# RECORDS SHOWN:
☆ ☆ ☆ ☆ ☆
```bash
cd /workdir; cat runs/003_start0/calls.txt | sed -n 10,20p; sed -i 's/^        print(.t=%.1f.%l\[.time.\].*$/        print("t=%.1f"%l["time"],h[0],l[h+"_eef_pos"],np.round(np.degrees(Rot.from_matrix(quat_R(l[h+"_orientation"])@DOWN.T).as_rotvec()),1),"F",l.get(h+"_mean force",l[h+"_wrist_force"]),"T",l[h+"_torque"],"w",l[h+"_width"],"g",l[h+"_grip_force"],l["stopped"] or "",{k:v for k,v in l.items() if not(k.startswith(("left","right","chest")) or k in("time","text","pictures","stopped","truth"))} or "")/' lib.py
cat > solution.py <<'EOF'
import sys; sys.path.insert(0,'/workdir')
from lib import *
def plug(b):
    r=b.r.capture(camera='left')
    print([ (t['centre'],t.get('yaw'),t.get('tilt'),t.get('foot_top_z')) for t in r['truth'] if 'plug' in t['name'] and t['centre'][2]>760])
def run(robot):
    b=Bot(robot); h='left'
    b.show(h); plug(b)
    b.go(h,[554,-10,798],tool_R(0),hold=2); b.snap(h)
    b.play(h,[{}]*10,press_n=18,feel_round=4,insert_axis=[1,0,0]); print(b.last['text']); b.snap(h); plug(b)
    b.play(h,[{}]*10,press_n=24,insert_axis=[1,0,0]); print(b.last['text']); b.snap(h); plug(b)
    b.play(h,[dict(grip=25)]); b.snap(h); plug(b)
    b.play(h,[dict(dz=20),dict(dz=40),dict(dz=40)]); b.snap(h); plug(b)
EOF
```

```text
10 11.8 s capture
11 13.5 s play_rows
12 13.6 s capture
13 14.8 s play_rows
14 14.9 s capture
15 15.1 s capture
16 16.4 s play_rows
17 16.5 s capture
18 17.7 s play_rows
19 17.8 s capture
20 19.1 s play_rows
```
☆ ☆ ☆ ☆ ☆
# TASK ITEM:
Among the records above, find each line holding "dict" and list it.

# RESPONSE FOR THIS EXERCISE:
    b.play(h,[dict(grip=25)]); b.snap(h); plug(b)
    b.play(h,[dict(dz=20),dict(dz=40),dict(dz=40)]); b.snap(h); plug(b)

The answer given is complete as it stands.